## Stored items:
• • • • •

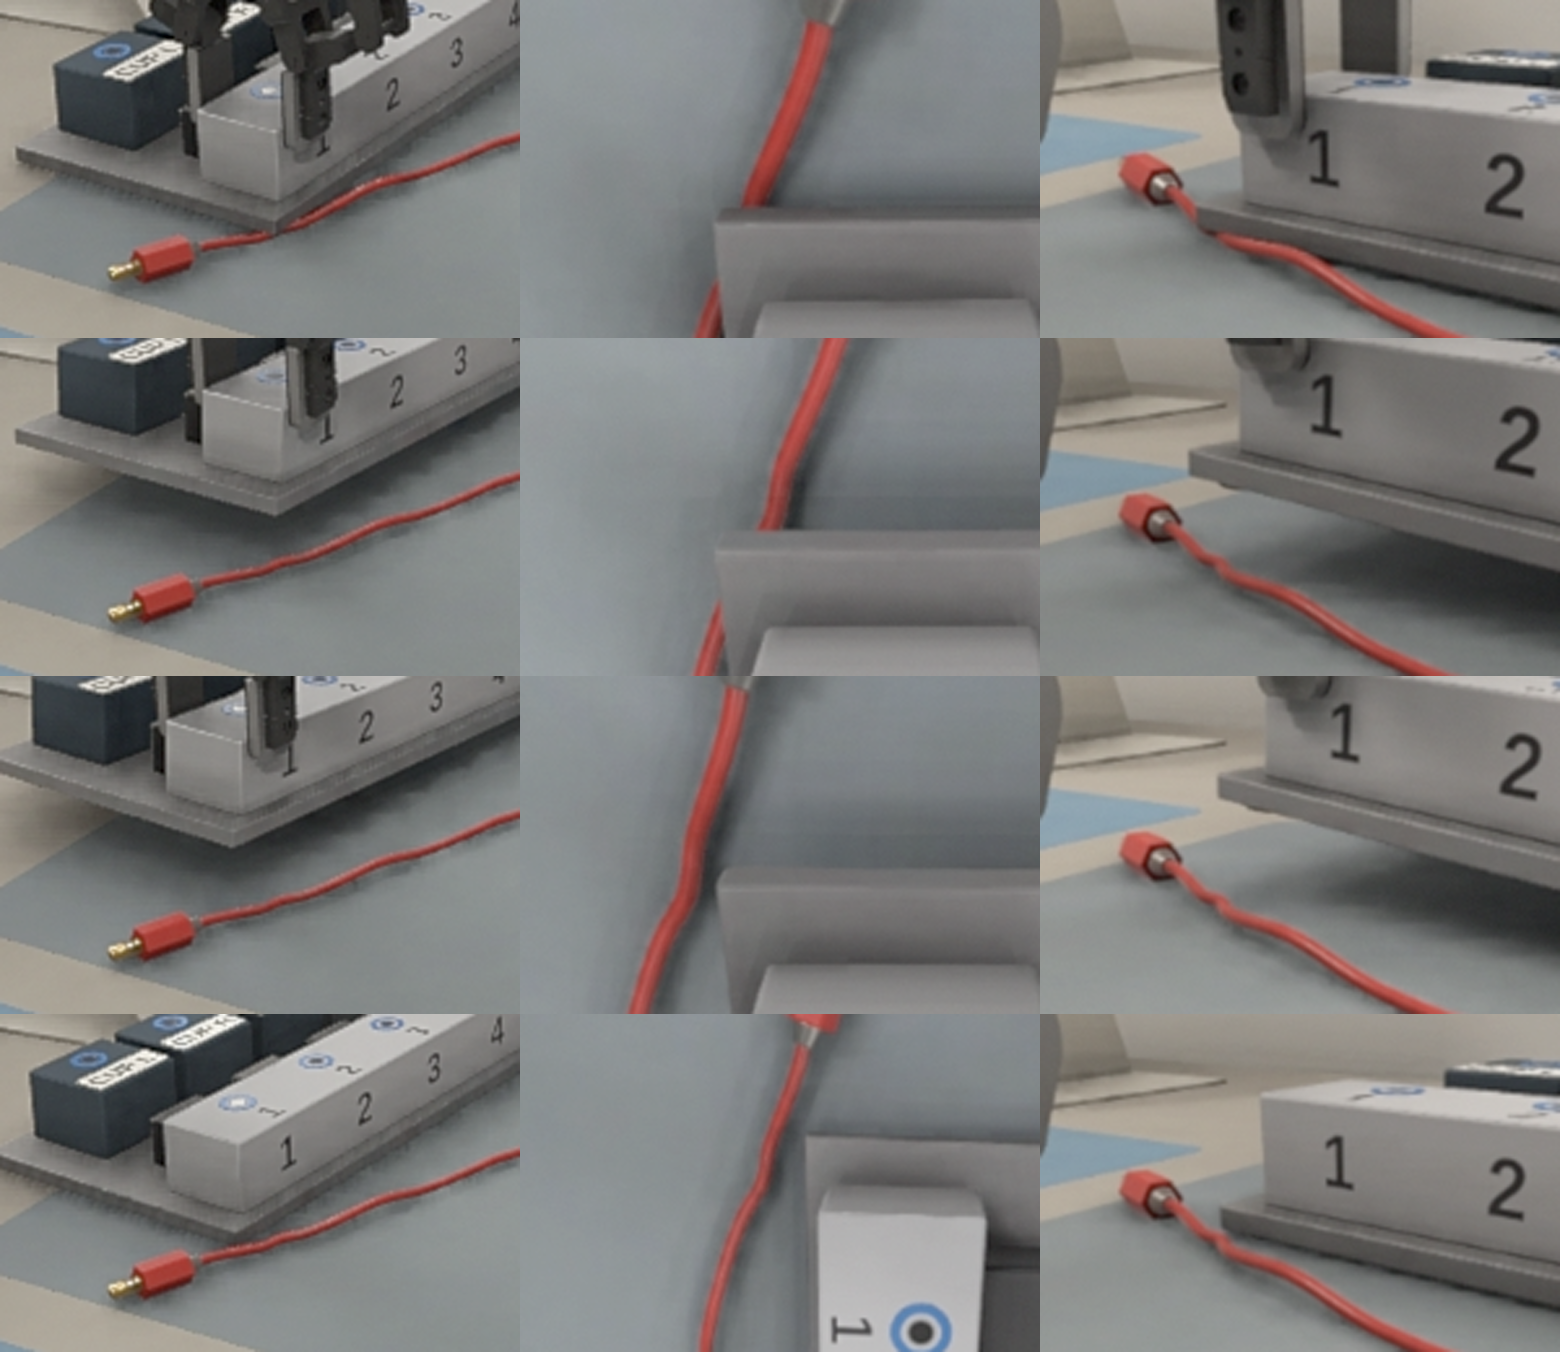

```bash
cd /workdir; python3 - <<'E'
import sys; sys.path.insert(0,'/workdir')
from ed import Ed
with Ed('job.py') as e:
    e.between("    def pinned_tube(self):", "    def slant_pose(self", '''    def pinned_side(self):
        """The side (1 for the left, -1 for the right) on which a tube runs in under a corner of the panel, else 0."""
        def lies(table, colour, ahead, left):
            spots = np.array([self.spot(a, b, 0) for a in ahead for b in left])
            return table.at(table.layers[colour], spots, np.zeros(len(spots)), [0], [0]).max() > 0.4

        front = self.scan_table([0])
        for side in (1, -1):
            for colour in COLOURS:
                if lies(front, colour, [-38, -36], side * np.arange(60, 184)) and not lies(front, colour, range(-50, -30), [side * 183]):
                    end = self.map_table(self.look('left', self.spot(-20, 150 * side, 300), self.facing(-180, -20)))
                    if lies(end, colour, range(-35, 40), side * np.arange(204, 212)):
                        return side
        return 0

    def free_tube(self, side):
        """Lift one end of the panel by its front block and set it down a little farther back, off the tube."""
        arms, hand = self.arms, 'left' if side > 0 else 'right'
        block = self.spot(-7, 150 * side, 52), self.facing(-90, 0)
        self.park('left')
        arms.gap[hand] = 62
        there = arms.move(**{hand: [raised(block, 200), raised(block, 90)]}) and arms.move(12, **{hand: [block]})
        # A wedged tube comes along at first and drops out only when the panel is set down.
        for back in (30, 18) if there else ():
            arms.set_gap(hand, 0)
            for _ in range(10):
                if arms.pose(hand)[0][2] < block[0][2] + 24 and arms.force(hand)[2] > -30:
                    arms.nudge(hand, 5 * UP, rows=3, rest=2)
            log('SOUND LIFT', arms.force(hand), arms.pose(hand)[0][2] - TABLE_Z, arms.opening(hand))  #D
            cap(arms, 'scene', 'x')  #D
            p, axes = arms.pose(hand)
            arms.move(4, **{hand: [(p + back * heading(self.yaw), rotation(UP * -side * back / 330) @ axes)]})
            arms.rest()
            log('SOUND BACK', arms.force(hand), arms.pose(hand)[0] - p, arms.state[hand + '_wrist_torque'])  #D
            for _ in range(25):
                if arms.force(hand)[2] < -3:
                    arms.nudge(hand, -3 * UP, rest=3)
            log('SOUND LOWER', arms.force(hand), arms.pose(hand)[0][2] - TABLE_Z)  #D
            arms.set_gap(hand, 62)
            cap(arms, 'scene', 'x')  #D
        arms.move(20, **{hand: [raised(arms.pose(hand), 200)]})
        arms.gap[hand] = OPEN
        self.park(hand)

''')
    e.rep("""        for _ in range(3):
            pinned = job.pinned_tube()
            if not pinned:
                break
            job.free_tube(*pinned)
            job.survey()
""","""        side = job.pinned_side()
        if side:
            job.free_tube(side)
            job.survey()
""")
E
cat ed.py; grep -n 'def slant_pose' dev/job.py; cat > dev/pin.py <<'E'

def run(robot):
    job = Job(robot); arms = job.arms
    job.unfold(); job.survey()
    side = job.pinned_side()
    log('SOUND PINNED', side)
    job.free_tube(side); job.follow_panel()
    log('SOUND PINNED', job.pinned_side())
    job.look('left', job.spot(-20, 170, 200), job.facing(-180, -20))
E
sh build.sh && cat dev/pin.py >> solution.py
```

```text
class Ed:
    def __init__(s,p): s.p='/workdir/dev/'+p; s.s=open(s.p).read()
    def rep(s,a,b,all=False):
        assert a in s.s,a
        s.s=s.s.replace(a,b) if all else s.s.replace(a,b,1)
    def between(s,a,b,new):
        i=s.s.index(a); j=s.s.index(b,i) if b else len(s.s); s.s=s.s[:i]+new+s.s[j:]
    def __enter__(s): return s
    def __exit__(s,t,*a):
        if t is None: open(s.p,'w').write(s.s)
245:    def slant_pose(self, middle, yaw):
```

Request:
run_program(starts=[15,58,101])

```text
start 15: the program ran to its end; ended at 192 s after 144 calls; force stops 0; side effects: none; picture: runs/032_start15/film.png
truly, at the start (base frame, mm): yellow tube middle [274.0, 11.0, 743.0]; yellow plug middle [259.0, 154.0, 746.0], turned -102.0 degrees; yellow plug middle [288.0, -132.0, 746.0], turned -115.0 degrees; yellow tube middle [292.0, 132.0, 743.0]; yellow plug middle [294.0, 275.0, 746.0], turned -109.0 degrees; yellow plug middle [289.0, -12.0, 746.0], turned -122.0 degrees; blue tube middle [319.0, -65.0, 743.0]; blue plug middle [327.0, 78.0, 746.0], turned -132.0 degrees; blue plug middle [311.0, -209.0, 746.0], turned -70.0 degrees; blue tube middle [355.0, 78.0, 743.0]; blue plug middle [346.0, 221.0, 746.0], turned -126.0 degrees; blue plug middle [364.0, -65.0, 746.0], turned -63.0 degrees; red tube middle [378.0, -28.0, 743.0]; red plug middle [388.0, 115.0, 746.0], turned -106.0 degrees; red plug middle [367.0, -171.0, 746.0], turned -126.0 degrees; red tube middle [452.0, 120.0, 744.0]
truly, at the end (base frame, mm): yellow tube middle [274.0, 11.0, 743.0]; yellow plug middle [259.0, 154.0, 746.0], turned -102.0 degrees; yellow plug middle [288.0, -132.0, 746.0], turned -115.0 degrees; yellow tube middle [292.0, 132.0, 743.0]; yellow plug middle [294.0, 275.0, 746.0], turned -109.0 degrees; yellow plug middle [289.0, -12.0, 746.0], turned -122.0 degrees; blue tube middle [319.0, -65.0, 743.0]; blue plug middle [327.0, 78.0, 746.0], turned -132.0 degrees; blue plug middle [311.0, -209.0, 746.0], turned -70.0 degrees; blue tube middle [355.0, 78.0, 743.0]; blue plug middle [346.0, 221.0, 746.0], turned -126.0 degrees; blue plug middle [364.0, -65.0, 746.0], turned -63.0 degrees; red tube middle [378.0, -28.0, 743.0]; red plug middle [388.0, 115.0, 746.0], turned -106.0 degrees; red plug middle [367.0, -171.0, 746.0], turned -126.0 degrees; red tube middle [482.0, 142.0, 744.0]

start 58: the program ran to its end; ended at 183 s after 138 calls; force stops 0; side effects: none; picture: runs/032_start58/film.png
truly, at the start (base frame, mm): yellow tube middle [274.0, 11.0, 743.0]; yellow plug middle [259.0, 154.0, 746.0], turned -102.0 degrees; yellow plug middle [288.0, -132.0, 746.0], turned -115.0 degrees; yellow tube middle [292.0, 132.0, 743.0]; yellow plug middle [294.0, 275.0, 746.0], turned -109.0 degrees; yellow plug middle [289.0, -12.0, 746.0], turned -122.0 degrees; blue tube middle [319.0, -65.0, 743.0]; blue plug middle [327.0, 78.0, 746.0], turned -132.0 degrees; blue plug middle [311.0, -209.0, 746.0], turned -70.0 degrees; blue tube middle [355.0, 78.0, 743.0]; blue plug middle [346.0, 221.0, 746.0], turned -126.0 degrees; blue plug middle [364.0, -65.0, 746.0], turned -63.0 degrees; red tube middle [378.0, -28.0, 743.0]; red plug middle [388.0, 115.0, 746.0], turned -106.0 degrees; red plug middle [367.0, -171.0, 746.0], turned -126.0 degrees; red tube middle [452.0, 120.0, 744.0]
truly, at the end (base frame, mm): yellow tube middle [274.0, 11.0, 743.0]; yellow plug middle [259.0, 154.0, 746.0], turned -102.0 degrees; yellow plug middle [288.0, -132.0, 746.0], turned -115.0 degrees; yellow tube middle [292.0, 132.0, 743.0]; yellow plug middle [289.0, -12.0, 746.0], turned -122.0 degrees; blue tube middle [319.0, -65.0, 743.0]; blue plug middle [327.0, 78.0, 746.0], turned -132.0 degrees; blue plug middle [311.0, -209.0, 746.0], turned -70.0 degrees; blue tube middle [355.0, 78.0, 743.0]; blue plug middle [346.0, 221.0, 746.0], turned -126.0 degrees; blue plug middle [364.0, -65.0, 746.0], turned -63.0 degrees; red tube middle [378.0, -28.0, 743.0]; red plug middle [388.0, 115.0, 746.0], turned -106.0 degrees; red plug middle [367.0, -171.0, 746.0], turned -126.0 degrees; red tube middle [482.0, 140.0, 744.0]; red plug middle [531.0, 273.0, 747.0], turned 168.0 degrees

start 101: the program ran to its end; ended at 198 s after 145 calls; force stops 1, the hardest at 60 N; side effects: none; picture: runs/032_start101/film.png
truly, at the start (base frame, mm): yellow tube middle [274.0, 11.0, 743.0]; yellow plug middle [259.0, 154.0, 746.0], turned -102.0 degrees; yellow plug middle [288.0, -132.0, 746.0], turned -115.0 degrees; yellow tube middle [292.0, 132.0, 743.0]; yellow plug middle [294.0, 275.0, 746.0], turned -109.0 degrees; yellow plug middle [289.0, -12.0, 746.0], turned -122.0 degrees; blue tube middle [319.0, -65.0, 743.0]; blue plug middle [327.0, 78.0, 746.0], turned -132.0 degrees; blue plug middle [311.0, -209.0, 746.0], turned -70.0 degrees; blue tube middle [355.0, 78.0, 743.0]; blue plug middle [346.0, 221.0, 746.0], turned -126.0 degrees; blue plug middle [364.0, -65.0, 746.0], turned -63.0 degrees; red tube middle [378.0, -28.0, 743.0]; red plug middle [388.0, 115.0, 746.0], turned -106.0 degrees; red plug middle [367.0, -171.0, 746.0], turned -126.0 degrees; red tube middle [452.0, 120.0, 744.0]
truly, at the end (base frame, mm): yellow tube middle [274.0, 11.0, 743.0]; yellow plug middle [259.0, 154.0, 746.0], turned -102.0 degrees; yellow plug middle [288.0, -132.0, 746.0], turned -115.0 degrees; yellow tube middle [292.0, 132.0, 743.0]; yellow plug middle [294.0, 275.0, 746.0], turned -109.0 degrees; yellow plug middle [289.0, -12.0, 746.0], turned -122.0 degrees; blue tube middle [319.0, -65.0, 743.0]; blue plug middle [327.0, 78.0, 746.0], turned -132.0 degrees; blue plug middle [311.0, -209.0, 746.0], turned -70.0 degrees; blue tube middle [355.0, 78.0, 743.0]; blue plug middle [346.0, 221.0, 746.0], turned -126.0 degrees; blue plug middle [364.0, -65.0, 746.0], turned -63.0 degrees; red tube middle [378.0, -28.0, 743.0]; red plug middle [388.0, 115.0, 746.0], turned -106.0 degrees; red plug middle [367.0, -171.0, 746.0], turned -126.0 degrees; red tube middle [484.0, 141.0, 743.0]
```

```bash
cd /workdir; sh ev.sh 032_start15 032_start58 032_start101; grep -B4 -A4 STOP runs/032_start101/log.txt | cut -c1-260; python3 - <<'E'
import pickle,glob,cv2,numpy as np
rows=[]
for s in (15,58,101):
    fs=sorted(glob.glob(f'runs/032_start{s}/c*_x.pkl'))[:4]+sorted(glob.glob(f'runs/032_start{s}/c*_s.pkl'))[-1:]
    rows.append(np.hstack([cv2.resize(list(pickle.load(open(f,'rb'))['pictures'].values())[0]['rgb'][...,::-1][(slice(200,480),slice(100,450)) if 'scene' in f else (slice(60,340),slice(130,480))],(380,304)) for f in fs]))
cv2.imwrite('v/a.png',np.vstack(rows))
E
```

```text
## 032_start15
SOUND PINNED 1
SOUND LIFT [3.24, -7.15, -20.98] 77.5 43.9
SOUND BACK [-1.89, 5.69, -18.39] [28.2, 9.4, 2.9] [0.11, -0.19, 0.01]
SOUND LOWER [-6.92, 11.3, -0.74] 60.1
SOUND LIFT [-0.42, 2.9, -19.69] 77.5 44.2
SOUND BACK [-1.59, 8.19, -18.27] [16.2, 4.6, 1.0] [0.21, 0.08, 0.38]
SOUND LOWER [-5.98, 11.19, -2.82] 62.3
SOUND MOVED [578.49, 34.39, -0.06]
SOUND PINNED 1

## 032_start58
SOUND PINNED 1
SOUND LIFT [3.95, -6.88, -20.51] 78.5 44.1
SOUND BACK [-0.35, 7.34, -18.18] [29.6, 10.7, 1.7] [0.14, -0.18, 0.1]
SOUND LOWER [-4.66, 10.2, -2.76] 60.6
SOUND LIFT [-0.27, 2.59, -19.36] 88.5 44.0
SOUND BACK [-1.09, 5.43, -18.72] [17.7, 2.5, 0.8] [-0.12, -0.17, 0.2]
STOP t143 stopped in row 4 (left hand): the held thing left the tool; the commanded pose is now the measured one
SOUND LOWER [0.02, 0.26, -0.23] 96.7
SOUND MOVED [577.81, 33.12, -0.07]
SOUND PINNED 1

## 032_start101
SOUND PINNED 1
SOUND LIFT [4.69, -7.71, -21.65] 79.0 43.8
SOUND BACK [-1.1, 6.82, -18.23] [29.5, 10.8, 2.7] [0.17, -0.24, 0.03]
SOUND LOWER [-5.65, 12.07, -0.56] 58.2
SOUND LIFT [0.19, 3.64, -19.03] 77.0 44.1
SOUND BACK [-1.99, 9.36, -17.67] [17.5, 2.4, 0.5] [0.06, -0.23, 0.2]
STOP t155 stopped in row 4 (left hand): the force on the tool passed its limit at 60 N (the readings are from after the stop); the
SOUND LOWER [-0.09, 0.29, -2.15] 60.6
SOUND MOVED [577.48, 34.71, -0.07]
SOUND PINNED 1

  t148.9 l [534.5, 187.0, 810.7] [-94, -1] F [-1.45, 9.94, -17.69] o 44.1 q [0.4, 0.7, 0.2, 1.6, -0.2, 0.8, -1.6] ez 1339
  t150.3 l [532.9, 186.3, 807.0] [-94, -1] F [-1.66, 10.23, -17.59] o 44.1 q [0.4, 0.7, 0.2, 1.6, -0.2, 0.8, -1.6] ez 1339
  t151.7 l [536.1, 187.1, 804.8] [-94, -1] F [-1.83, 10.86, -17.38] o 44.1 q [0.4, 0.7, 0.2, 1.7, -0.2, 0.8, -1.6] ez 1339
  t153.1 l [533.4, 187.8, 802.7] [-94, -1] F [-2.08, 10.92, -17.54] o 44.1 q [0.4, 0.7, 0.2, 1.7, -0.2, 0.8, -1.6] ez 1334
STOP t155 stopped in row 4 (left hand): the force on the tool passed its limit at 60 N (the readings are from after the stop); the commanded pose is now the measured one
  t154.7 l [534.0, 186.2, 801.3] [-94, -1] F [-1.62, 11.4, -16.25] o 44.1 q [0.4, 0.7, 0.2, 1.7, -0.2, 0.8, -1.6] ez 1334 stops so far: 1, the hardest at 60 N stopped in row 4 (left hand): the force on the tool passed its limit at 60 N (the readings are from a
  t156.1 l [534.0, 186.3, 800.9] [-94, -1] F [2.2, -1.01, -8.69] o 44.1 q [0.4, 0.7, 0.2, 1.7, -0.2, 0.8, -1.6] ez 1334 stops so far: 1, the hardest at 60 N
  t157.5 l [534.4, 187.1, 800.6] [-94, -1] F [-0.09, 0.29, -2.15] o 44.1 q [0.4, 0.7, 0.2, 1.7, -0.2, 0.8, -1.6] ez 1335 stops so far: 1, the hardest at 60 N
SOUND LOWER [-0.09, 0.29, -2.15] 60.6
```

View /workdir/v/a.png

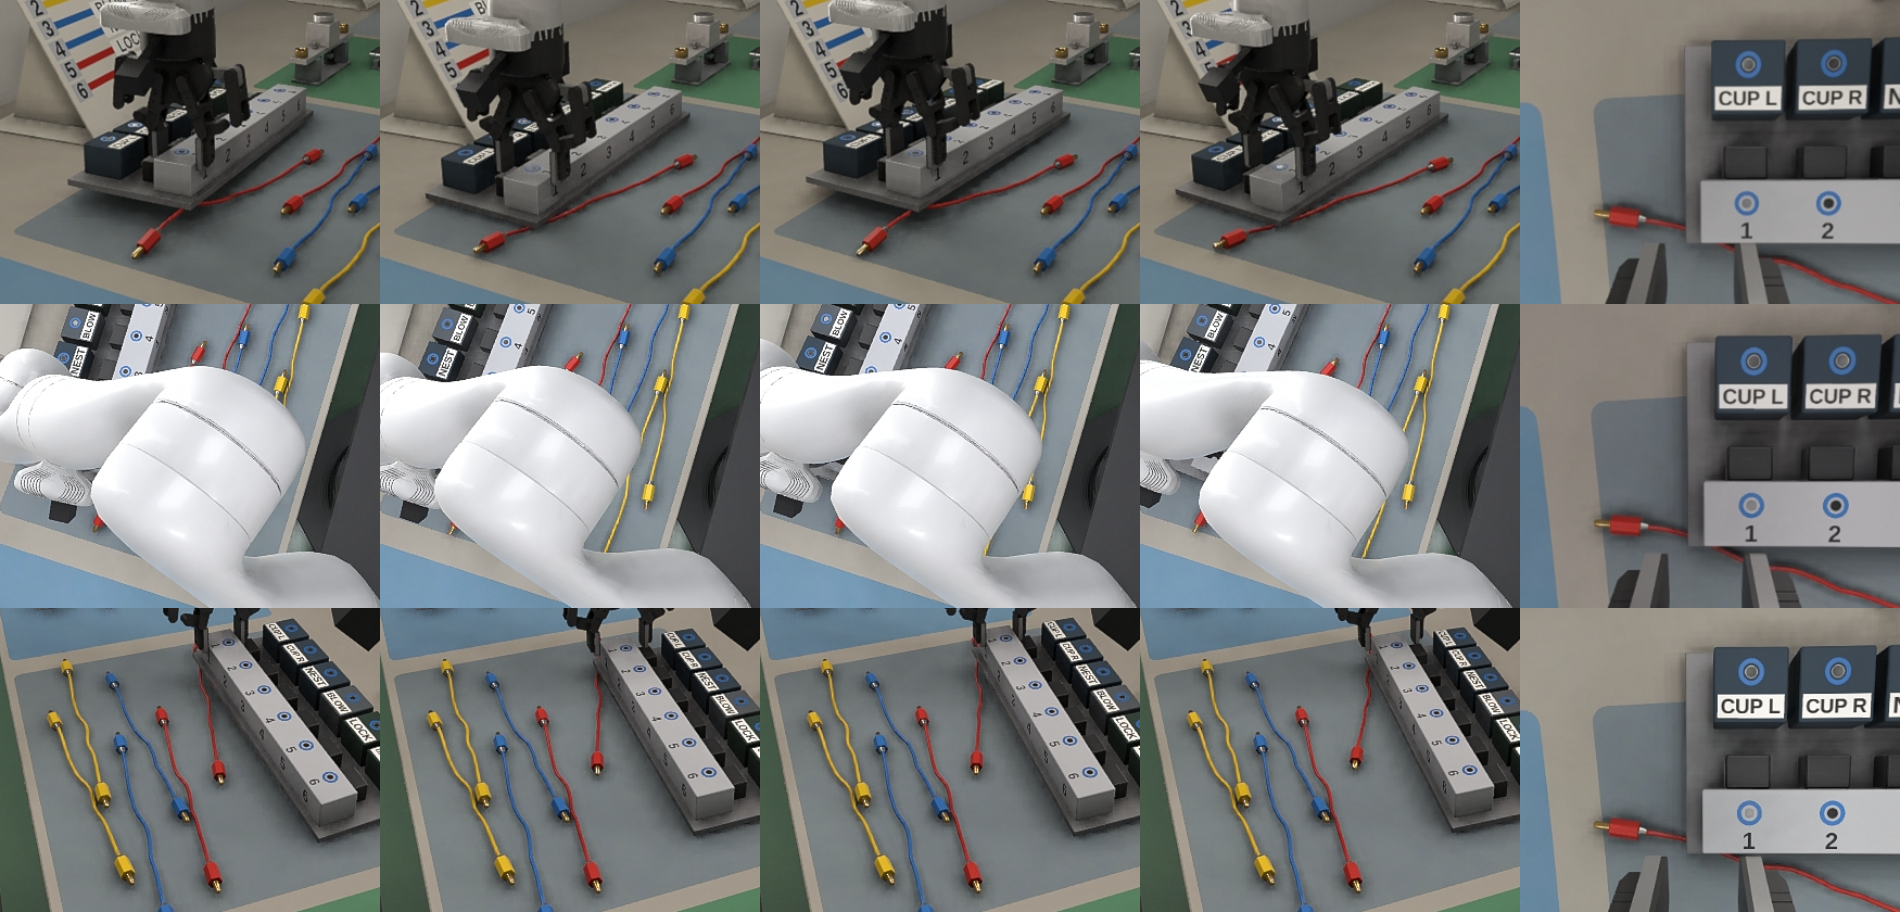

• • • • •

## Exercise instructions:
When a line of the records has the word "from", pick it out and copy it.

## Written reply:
from ed import Ed
STOP t155 stopped in row 4 (left hand): the force on the tool passed its limit at 60 N (the readings are from after the stop); the
STOP t155 stopped in row 4 (left hand): the force on the tool passed its limit at 60 N (the readings are from after the stop); the commanded pose is now the measured one
  t154.7 l [534.0, 186.2, 801.3] [-94, -1] F [-1.62, 11.4, -16.25] o 44.1 q [0.4, 0.7, 0.2, 1.7, -0.2, 0.8, -1.6] ez 1334 stops so far: 1, the hardest at 60 N stopped in row 4 (left hand): the force on the tool passed its limit at 60 N (the readings are from a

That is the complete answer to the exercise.